Выбрать главу

   Особо теплых чувств я к жениху не испытывала. Он ко мне – и подавно. При нашей первой встрече, помнится, резанул по мне неприязненным взглядом. Так, словно я была помехой его планам, глупой дурочкой, что забыла о приличиях и бросилась ему на шею.

   А потом, когда мы остались наедине, этот высокомерный гад обвинил меня в том, что я должна была настоять и отказаться от обручения, переубедить отца… На этих словах я рассмеялась ему прямо в лицо. И посоветовала: если Джер настолько против этого брака, то пусть сам попробует переубедить герцога Файна.

   На это предложение жених отчего-то закашлялся. И пусть ничего не сказал, но в его взгляде я прочитала: «Ведьма!» И ещё несколько эпитетов из тех, которыми чаще всего сообщают окончательную и неотцензуренную правду.

   В общем, между мной и Джером вспыхнуло крепкое и взаимное чувство. Ненависти. Но надо мной довлел oтец, которому было выгодно породниться с родом Стоксонов. Над женихом – неустойка в случае, если помолвка будет расторгнута по его инициативе.

   Не скрою, мне не раз хотелось послать жениха к низвергнутым, но я понимала: реши взбрыкнуть – отец начнет давить, пока не прогнет меня. Поэтому я сделала вид, что смирилась с обстоятельствами. Стала покладистой дочерью, насколько это вообще было возможно. А все для того, чтобы мне дали возможность нормально доучиться.

   Джер тоже изображал образцового жениха: никаких публичных скандалов... Я, конечно, не сомневалась, что у него есть интрижка, а может, и не одна, но, как выражалась моя мама, пока это не достояние общественности, этого и нет.

   И вот сегодня такой плевок мне в лицо. Я хотела сначала уничтожить чарографию. А потом подумала: это же отличный повод, чтобы разорвать помолвку! К тому же в таком свете моя практика в Долине Холмов будет логичной: расстроенная изменой невеста уехала из столицы, подальше от предателя-жениха.

   Мне нужно будет лишь остаться у дивных. На пару лет. И, думаю, с этим проблем не возникнет. Артефакторы – штучный товар. А артефакторы-алхимики – и подавно.

   И я повесила снимок обратно на прищепку.

   А потом посмотрела на мирно спавшего щуплого журналиста, на его ботинки и…

   Когда корабль причалил, дверь каюты открылась. На пол ступили коричневые репортерские ботинки. Правда, сейчас в них был не журналист, а я. Плащ репортера сидел на мне мешковатo, но это не столь сильно бросалось в глаза. Шляпа, очки, что позаимствовала у новостника, - я оказалась серой мышкой среди других журналистов, что спешили на берег. Безо всякого отвода глаз, который порой может не скрыть мага среди своих коллег, а лишь привлечь к нему больше внимания.

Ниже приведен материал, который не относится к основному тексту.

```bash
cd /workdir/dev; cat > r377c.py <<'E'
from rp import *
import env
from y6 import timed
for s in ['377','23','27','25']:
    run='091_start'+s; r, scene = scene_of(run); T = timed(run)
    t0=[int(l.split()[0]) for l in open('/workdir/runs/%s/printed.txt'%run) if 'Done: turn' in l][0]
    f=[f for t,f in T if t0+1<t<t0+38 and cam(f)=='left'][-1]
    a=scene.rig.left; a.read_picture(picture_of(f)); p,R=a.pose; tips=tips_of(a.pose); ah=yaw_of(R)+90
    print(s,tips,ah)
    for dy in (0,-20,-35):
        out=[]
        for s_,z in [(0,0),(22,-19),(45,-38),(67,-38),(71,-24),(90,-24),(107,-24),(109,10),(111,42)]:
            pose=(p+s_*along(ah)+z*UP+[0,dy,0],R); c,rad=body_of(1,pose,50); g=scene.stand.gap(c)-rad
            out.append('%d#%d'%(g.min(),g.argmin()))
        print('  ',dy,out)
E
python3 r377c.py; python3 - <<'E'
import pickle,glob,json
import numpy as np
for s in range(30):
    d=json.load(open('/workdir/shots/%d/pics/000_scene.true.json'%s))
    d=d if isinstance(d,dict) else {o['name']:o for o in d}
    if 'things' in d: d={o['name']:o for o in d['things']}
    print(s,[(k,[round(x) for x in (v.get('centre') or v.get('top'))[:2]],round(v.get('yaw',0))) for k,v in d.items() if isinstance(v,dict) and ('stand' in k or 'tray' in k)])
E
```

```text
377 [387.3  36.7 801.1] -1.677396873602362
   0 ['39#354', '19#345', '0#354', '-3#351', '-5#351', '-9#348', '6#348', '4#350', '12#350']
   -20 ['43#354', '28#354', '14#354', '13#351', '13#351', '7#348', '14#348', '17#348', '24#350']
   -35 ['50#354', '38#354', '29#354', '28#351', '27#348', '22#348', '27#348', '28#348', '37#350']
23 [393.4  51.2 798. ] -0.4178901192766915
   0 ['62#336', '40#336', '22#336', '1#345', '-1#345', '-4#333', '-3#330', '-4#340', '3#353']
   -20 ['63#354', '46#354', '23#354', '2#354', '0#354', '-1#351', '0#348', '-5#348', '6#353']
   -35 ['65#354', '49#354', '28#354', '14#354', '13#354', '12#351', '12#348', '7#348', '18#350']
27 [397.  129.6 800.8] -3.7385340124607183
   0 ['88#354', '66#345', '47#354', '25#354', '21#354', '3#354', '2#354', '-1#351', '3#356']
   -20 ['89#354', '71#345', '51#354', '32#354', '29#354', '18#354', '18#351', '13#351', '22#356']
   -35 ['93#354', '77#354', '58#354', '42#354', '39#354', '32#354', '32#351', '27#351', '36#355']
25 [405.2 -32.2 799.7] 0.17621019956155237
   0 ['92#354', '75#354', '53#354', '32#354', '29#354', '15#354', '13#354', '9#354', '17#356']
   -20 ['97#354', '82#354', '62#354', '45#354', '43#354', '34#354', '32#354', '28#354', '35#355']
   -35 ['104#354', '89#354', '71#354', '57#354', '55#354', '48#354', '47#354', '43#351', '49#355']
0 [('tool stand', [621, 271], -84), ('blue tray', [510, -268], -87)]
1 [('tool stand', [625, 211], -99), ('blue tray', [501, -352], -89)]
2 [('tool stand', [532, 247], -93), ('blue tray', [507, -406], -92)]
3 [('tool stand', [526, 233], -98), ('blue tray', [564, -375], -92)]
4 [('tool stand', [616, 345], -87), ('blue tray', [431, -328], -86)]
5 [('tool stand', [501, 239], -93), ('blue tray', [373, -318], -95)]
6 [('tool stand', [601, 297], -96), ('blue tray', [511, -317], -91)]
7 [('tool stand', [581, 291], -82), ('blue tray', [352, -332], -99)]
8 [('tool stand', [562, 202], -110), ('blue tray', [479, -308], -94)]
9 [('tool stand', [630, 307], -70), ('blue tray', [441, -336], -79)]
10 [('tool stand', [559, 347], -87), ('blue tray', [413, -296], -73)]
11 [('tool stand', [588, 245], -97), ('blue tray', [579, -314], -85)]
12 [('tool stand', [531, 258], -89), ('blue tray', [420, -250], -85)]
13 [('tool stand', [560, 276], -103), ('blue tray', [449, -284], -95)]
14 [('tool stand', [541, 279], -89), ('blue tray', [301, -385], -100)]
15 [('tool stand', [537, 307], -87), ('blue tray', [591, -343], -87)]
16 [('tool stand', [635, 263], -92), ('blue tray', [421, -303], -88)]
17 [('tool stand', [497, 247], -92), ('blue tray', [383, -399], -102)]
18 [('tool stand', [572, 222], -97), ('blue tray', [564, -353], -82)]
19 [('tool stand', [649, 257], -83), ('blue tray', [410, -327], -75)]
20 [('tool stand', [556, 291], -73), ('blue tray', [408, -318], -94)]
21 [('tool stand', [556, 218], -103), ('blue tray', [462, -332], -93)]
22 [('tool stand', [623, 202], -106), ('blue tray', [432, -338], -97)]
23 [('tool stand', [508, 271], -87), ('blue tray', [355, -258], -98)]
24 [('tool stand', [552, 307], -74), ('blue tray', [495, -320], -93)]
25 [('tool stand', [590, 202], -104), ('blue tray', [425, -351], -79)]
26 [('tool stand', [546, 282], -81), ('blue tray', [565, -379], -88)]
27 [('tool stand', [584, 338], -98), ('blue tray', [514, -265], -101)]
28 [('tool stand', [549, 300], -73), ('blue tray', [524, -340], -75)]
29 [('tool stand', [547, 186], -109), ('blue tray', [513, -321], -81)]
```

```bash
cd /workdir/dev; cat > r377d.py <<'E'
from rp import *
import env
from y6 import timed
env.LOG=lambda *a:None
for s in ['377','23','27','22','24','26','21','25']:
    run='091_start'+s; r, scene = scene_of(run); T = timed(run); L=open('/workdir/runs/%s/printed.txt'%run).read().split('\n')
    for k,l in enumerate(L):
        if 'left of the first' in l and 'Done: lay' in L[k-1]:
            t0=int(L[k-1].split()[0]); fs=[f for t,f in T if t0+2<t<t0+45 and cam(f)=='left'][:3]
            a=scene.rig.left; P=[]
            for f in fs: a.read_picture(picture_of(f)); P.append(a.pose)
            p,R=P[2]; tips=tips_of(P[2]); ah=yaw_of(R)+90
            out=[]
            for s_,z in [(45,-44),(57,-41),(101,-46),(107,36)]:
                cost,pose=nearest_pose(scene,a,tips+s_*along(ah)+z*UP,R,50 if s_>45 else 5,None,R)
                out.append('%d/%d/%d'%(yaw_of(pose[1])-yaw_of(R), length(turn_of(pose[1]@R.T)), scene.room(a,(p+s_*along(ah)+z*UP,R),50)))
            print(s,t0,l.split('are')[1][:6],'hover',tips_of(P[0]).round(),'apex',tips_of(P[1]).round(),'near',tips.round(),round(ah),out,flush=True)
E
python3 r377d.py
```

   Идя по нижней палубе, я щелкнула пальцами, снимая собственные заклинания стазиса и сна. Надеюсь, папарацци успеет со своей сенсацией. И, как выяснилось чуть позже, он таки действительно успел.

   Уже садясь в машину, я увидела, как мчится по трапу, а потом и по набережной в сторону неприметного серого чабиля знакомый тип, сверкая красными, в желтую полоску, носками и прижимая к груди стопку снимков.

   А я, усмехнувшись, подумала, что этот вечер не такой уж и отвратительный…

   И так я думала вплоть до следующего утра, когда проснулась с дикой болью в горле. Все же купание в холодной воде дало о себе знать. Теперь из всех приемов ораторского искусства я могла использовать лишь выразительное молчание.

   И молчала все то время, пока мама выговаривала о моей безответственности. Как?! Как я могла уйти с приема столь возмутительным образом, ни с кем не попрощавшись, поправ нормы этикета?! Что на это скажет мой отец, который был вчера явно недоволен моим поступком? Для нее сейчас это было единственным по-настоящему важным. Ведь за проступки дочерей наказывались не тoлько, собственно, дочери, но ещё и герцогиня файн. Как та, которая плохо нас воспитала и допустила конфуз. Папа легко мог урезать ей расходы на неделю, а тo и две. А для той, кто привыкла ни в чем себе не отказывать, это было серьезным ударом. И маму это не устраивало.

   Она не скрывала, что вышла замуж за отца по любви. К деньгам.

   Чуть больше двадцати лет назад красавица-графиня из обнищавшего рода, вынужденная работать секретарем, с радостью согласилась на предложение герцога Файна стать его супругой. Еще бы: не дряхлый старик, а статный красавец, при деньгах, положении… А то, что у него характер тяжелый, как могильная плита… Так должен же быть у почти идеального жениха хоть один маленький недостаток!